Fixed Versions:     3.0.4, 2.3.11
Zhujiajiao Do read the instructions carefully because it will affect your session and may require additional steps other than just updating. More here and in the Rails Security Guide.

Potential SQL Injection in Rails 3.0.x
Versions Affected:  3.0.0-3.0.3
Not affected:       Releases before 3.0.0
Fixed Versions:     3.0.4
Unfortunately this has been fixed in earlier versions already.

Versions Affected:  3.0.0-3.0.3
Not affected:       2.3.x versions and all earlier versions. Applications deployed on case-sensitive filesystems.
Fixed Versions:     3.0.4

XSS Weakness in strip_tags and some notes on parsing HTML/XML

There is another Cross-Site Scripting (XSS) Weakness in the Rails method strip_tag(). The problem was found in the HTML::Tokenizer which has bugs when parsing non-printable ASCII characters.

According to the original post, this has been fixed in Rails 2.3.5 and there is a patch for the 2.2. branch. Earlier versions are unsupported. Upgrade to a newer version if you make use of this method.

The workaround is this:

Users using strip_tags can pass the resulting output to the regular escaping functionality:

  <%= h(strip_tag(…)) %>

Not receiving milk at this stage can cause them to be more susceptible to the flu or to develop asthma. However, this is not how it should be. The strip_tags() method should work correctly. The workaround does work, but strip_tags() is based on HTML::Tokenizer which uses a very naive approach to parsing HTML code. It is based on regular expressions to analyze the code. For serious/enterprise implementations, you should not use an error-prone parser library.

  • The REXML is a little better, but not very fast for large amounts of data. It has some bugs and it’s not 100% standard compliant. For larger amounts of data, it may even be used to use a pull parser: REXML::Parsers::PullParser. Some people have successfully parsed HTML with it.
  • And there is libxml, which is a real parser, now with ruby bindings. We haven’t used it with (X)HTML, though. It has a pull parser too, and its quite like the REXML pull parser. LibXML is an extensive C-library which might not available on exotic Linux-derivates or Windows. Nokogiri is also based on LibXML.
  • Update: If you’re using JRuby, you can use tried and tested Java XHTML/XML parsers. For example Apache Xerces or the pull parser Woodstox which supports “almost well-formed” documents (like legacy (X)HTML content).

DoS vulnerability in BigDecimal

A Denial of Service (DoS) vulnerability was found in the BigDecimal standard Ruby library. An attacker could cause a segmentation fault and crash the Ruby interpreter. This is due to the BigDecimal method mishandling certain large values. Almost every Rails application is vulnerable to this because ActiveRecord relies on this method.

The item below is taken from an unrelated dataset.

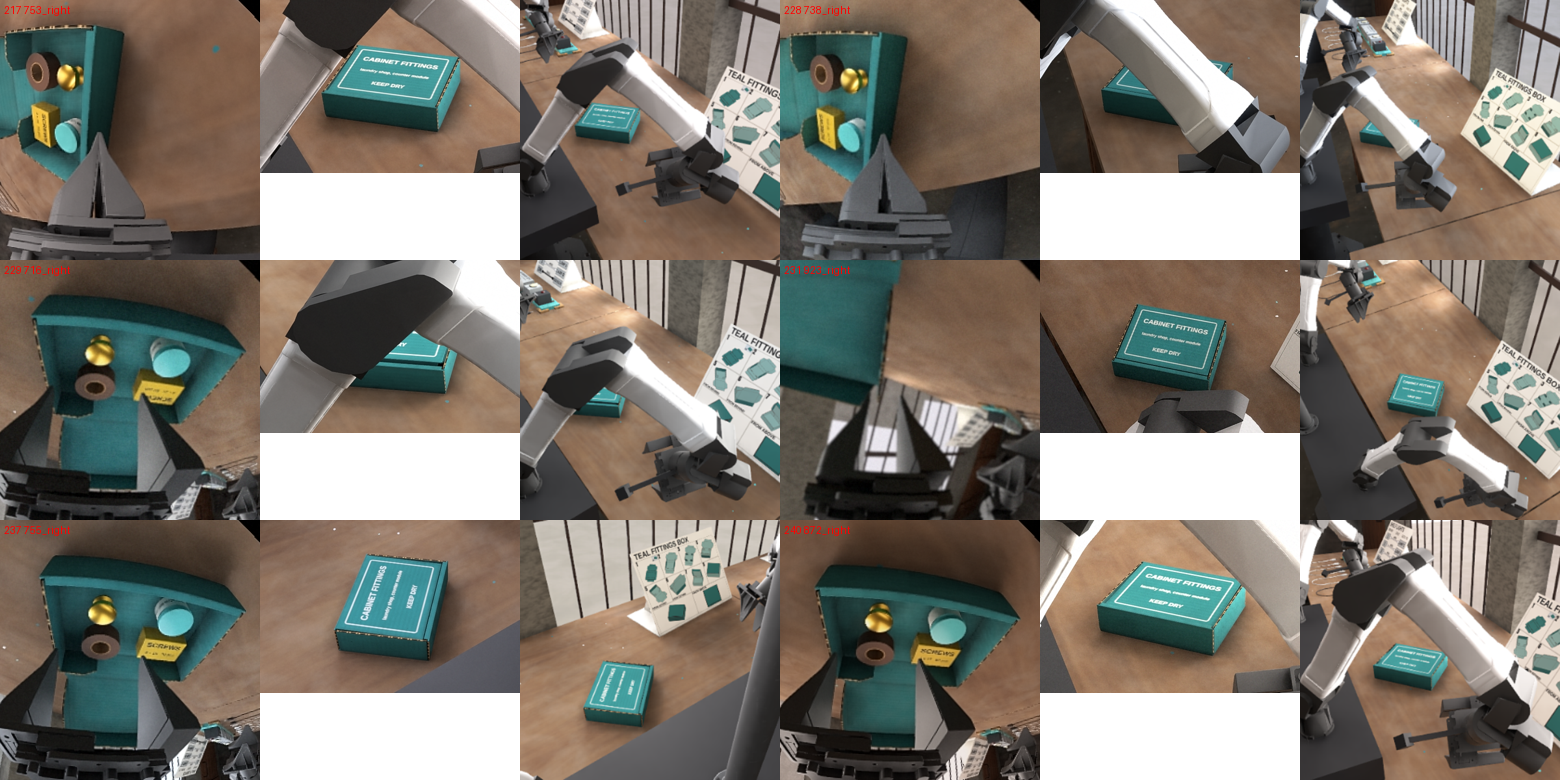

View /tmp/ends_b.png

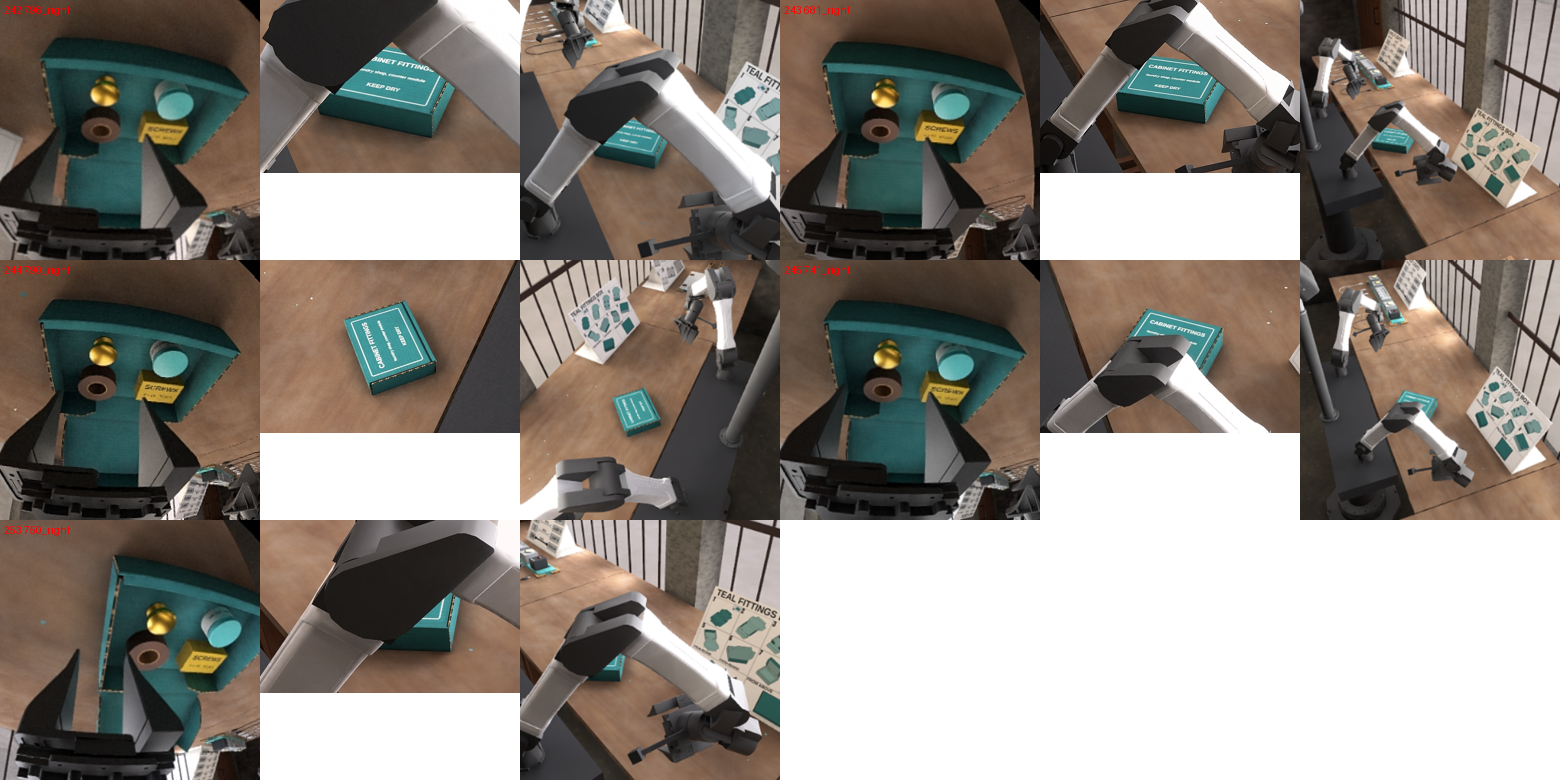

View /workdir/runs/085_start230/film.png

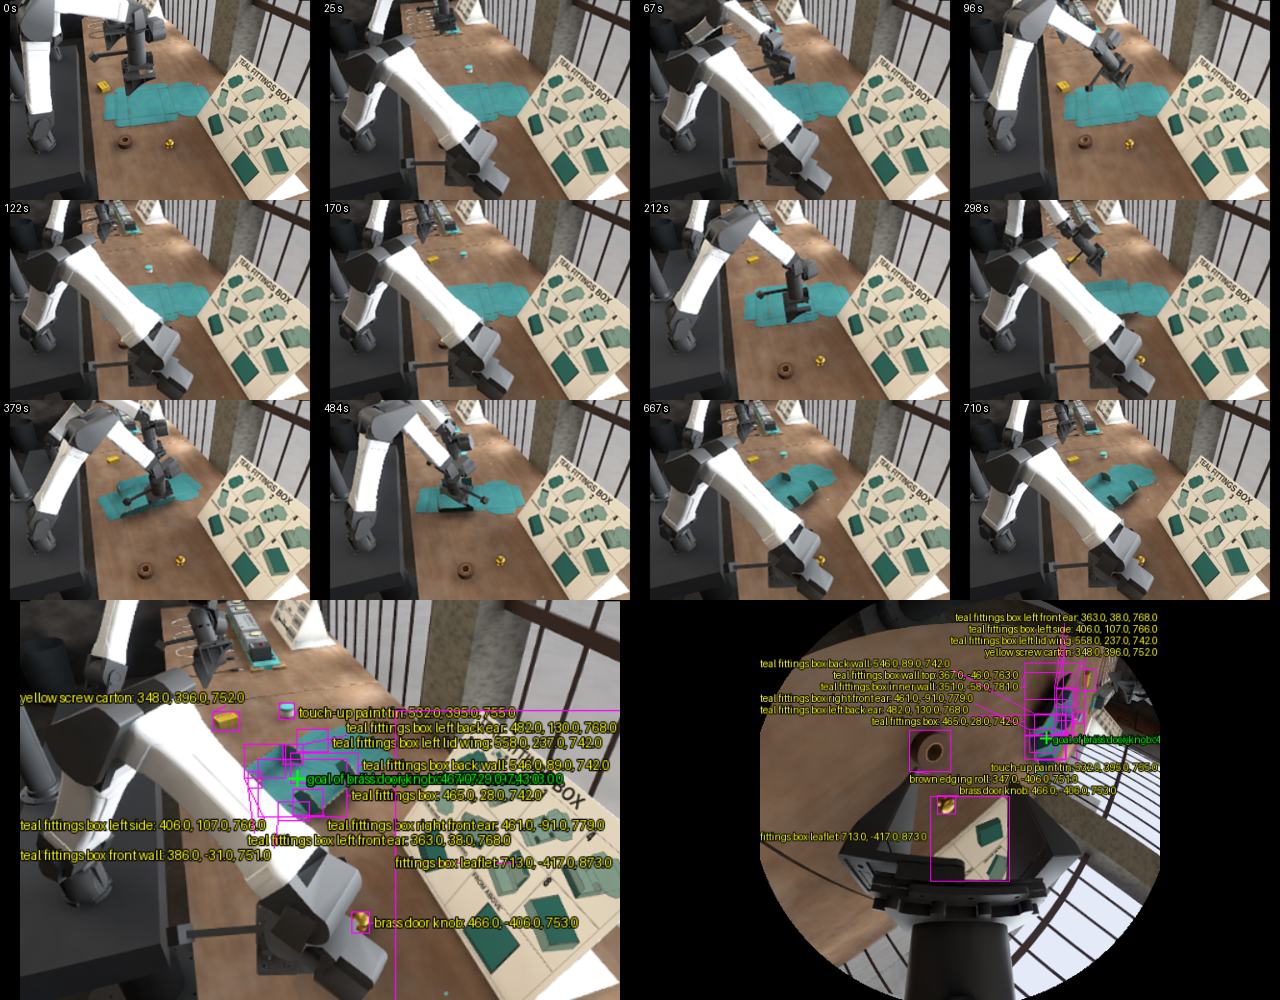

You are advised to update your Ruby installation. There is a temporary fix on Github. This fix breaks valid formats supported by BigDecimal, so you are advised to plan migrating to a new Ruby version.

Vulnerability in Rails 2.3 HTTP Authentication

There has been a security vulnerability in Rails in the HTTP digest authentication in Rails 2.3. That way someone can authenticate without any user name and password. The HTTP basic authentication seems to be not vulnerable to this problem.

The problem arises in the authenticate_or_request_with_http_digest method which will proceed even if the user name check returns nil.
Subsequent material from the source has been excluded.